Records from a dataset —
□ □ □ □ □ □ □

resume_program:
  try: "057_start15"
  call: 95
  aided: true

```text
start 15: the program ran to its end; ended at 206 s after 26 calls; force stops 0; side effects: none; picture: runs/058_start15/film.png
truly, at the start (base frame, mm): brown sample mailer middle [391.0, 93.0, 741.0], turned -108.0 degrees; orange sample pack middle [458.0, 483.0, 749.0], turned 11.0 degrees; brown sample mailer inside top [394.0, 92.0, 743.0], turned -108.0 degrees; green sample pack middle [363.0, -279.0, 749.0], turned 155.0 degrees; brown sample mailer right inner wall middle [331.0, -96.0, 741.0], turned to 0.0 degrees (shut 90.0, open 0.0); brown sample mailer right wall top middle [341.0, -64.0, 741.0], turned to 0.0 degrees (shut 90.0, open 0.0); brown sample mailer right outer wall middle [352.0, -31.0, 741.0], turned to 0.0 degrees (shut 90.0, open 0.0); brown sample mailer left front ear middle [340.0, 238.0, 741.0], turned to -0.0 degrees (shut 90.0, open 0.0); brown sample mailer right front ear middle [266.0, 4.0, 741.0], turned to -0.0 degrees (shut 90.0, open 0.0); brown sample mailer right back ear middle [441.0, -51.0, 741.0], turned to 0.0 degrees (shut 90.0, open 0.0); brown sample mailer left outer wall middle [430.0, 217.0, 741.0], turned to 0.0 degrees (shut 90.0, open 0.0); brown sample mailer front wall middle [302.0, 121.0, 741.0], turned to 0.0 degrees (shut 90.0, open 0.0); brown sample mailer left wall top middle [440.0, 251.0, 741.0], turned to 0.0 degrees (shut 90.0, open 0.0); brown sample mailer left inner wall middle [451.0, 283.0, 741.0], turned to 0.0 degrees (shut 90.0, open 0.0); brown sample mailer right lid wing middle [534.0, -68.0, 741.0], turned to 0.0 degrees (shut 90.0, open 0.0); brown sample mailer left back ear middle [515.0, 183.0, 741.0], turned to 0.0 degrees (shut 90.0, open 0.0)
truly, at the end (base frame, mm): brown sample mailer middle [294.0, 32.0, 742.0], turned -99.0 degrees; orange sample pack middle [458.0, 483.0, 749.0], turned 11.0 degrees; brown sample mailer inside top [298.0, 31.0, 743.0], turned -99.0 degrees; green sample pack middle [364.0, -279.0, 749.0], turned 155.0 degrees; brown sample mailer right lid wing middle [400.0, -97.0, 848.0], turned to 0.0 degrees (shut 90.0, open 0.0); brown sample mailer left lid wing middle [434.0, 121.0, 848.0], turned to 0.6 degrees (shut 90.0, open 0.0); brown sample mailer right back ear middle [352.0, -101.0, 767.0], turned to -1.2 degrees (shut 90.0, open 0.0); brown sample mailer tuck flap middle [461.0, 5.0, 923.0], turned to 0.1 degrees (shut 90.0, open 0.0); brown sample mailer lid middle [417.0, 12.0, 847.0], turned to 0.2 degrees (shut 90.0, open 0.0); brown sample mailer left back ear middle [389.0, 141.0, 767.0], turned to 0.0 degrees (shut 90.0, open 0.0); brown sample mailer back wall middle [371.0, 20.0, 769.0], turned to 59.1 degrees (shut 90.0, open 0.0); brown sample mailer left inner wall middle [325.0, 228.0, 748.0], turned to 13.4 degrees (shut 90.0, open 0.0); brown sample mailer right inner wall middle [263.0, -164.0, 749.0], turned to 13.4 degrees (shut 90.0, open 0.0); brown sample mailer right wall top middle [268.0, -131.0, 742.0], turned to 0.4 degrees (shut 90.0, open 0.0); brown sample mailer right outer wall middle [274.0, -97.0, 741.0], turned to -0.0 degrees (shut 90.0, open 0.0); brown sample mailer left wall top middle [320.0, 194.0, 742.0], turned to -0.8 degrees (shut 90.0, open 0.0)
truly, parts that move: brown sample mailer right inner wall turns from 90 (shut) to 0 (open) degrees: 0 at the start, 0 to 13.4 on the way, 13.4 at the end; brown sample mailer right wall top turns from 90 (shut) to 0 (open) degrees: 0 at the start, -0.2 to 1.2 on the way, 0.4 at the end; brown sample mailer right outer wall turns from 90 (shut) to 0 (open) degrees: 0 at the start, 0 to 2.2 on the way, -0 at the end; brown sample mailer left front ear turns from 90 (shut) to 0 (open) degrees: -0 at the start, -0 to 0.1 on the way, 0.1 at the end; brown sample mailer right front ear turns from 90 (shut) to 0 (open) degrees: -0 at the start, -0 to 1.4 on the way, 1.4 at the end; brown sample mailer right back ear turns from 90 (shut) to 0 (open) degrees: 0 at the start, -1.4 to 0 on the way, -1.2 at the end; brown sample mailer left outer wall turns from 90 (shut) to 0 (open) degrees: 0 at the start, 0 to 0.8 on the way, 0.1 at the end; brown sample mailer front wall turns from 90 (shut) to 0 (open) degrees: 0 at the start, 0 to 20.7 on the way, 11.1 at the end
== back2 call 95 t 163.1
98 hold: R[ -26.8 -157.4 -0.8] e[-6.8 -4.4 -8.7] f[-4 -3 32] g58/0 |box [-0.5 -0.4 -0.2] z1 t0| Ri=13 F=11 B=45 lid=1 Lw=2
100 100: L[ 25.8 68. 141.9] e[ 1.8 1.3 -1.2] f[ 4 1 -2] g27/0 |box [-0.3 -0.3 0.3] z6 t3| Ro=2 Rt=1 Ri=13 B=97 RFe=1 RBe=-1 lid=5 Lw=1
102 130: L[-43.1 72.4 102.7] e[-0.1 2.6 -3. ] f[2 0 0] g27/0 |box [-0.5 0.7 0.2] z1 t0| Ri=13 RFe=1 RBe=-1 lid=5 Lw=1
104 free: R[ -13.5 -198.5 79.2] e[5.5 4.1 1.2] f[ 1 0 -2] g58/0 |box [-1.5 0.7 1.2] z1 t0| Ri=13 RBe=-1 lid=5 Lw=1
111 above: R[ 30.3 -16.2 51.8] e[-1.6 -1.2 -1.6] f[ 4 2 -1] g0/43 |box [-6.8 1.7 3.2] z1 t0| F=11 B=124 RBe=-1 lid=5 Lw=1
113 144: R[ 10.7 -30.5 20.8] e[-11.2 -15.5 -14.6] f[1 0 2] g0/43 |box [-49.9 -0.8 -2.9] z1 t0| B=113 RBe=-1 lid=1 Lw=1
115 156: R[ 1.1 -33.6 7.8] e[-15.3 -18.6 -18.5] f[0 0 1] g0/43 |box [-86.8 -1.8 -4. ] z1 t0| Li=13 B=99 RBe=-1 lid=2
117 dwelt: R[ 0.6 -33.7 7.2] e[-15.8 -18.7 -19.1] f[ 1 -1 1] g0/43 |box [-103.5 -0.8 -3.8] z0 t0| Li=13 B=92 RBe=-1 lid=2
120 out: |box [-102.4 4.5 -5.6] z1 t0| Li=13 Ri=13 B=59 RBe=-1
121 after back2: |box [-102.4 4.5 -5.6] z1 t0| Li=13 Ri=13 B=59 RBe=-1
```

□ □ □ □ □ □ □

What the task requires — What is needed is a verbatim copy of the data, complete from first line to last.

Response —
resume_program:
  try: "057_start15"
  call: 95
  aided: true

```text
start 15: the program ran to its end; ended at 206 s after 26 calls; force stops 0; side effects: none; picture: runs/058_start15/film.png
truly, at the start (base frame, mm): brown sample mailer middle [391.0, 93.0, 741.0], turned -108.0 degrees; orange sample pack middle [458.0, 483.0, 749.0], turned 11.0 degrees; brown sample mailer inside top [394.0, 92.0, 743.0], turned -108.0 degrees; green sample pack middle [363.0, -279.0, 749.0], turned 155.0 degrees; brown sample mailer right inner wall middle [331.0, -96.0, 741.0], turned to 0.0 degrees (shut 90.0, open 0.0); brown sample mailer right wall top middle [341.0, -64.0, 741.0], turned to 0.0 degrees (shut 90.0, open 0.0); brown sample mailer right outer wall middle [352.0, -31.0, 741.0], turned to 0.0 degrees (shut 90.0, open 0.0); brown sample mailer left front ear middle [340.0, 238.0, 741.0], turned to -0.0 degrees (shut 90.0, open 0.0); brown sample mailer right front ear middle [266.0, 4.0, 741.0], turned to -0.0 degrees (shut 90.0, open 0.0); brown sample mailer right back ear middle [441.0, -51.0, 741.0], turned to 0.0 degrees (shut 90.0, open 0.0); brown sample mailer left outer wall middle [430.0, 217.0, 741.0], turned to 0.0 degrees (shut 90.0, open 0.0); brown sample mailer front wall middle [302.0, 121.0, 741.0], turned to 0.0 degrees (shut 90.0, open 0.0); brown sample mailer left wall top middle [440.0, 251.0, 741.0], turned to 0.0 degrees (shut 90.0, open 0.0); brown sample mailer left inner wall middle [451.0, 283.0, 741.0], turned to 0.0 degrees (shut 90.0, open 0.0); brown sample mailer right lid wing middle [534.0, -68.0, 741.0], turned to 0.0 degrees (shut 90.0, open 0.0); brown sample mailer left back ear middle [515.0, 183.0, 741.0], turned to 0.0 degrees (shut 90.0, open 0.0)
truly, at the end (base frame, mm): brown sample mailer middle [294.0, 32.0, 742.0], turned -99.0 degrees; orange sample pack middle [458.0, 483.0, 749.0], turned 11.0 degrees; brown sample mailer inside top [298.0, 31.0, 743.0], turned -99.0 degrees; green sample pack middle [364.0, -279.0, 749.0], turned 155.0 degrees; brown sample mailer right lid wing middle [400.0, -97.0, 848.0], turned to 0.0 degrees (shut 90.0, open 0.0); brown sample mailer left lid wing middle [434.0, 121.0, 848.0], turned to 0.6 degrees (shut 90.0, open 0.0); brown sample mailer right back ear middle [352.0, -101.0, 767.0], turned to -1.2 degrees (shut 90.0, open 0.0); brown sample mailer tuck flap middle [461.0, 5.0, 923.0], turned to 0.1 degrees (shut 90.0, open 0.0); brown sample mailer lid middle [417.0, 12.0, 847.0], turned to 0.2 degrees (shut 90.0, open 0.0); brown sample mailer left back ear middle [389.0, 141.0, 767.0], turned to 0.0 degrees (shut 90.0, open 0.0); brown sample mailer back wall middle [371.0, 20.0, 769.0], turned to 59.1 degrees (shut 90.0, open 0.0); brown sample mailer left inner wall middle [325.0, 228.0, 748.0], turned to 13.4 degrees (shut 90.0, open 0.0); brown sample mailer right inner wall middle [263.0, -164.0, 749.0], turned to 13.4 degrees (shut 90.0, open 0.0); brown sample mailer right wall top middle [268.0, -131.0, 742.0], turned to 0.4 degrees (shut 90.0, open 0.0); brown sample mailer right outer wall middle [274.0, -97.0, 741.0], turned to -0.0 degrees (shut 90.0, open 0.0); brown sample mailer left wall top middle [320.0, 194.0, 742.0], turned to -0.8 degrees (shut 90.0, open 0.0)
truly, parts that move: brown sample mailer right inner wall turns from 90 (shut) to 0 (open) degrees: 0 at the start, 0 to 13.4 on the way, 13.4 at the end; brown sample mailer right wall top turns from 90 (shut) to 0 (open) degrees: 0 at the start, -0.2 to 1.2 on the way, 0.4 at the end; brown sample mailer right outer wall turns from 90 (shut) to 0 (open) degrees: 0 at the start, 0 to 2.2 on the way, -0 at the end; brown sample mailer left front ear turns from 90 (shut) to 0 (open) degrees: -0 at the start, -0 to 0.1 on the way, 0.1 at the end; brown sample mailer right front ear turns from 90 (shut) to 0 (open) degrees: -0 at the start, -0 to 1.4 on the way, 1.4 at the end; brown sample mailer right back ear turns from 90 (shut) to 0 (open) degrees: 0 at the start, -1.4 to 0 on the way, -1.2 at the end; brown sample mailer left outer wall turns from 90 (shut) to 0 (open) degrees: 0 at the start, 0 to 0.8 on the way, 0.1 at the end; brown sample mailer front wall turns from 90 (shut) to 0 (open) degrees: 0 at the start, 0 to 20.7 on the way, 11.1 at the end
== back2 call 95 t 163.1
98 hold: R[ -26.8 -157.4 -0.8] e[-6.8 -4.4 -8.7] f[-4 -3 32] g58/0 |box [-0.5 -0.4 -0.2] z1 t0| Ri=13 F=11 B=45 lid=1 Lw=2
100 100: L[ 25.8 68. 141.9] e[ 1.8 1.3 -1.2] f[ 4 1 -2] g27/0 |box [-0.3 -0.3 0.3] z6 t3| Ro=2 Rt=1 Ri=13 B=97 RFe=1 RBe=-1 lid=5 Lw=1
102 130: L[-43.1 72.4 102.7] e[-0.1 2.6 -3. ] f[2 0 0] g27/0 |box [-0.5 0.7 0.2] z1 t0| Ri=13 RFe=1 RBe=-1 lid=5 Lw=1
104 free: R[ -13.5 -198.5 79.2] e[5.5 4.1 1.2] f[ 1 0 -2] g58/0 |box [-1.5 0.7 1.2] z1 t0| Ri=13 RBe=-1 lid=5 Lw=1
111 above: R[ 30.3 -16.2 51.8] e[-1.6 -1.2 -1.6] f[ 4 2 -1] g0/43 |box [-6.8 1.7 3.2] z1 t0| F=11 B=124 RBe=-1 lid=5 Lw=1
113 144: R[ 10.7 -30.5 20.8] e[-11.2 -15.5 -14.6] f[1 0 2] g0/43 |box [-49.9 -0.8 -2.9] z1 t0| B=113 RBe=-1 lid=1 Lw=1
115 156: R[ 1.1 -33.6 7.8] e[-15.3 -18.6 -18.5] f[0 0 1] g0/43 |box [-86.8 -1.8 -4. ] z1 t0| Li=13 B=99 RBe=-1 lid=2
117 dwelt: R[ 0.6 -33.7 7.2] e[-15.8 -18.7 -19.1] f[ 1 -1 1] g0/43 |box [-103.5 -0.8 -3.8] z0 t0| Li=13 B=92 RBe=-1 lid=2
120 out: |box [-102.4 4.5 -5.6] z1 t0| Li=13 Ri=13 B=59 RBe=-1
121 after back2: |box [-102.4 4.5 -5.6] z1 t0| Li=13 Ri=13 B=59 RBe=-1
```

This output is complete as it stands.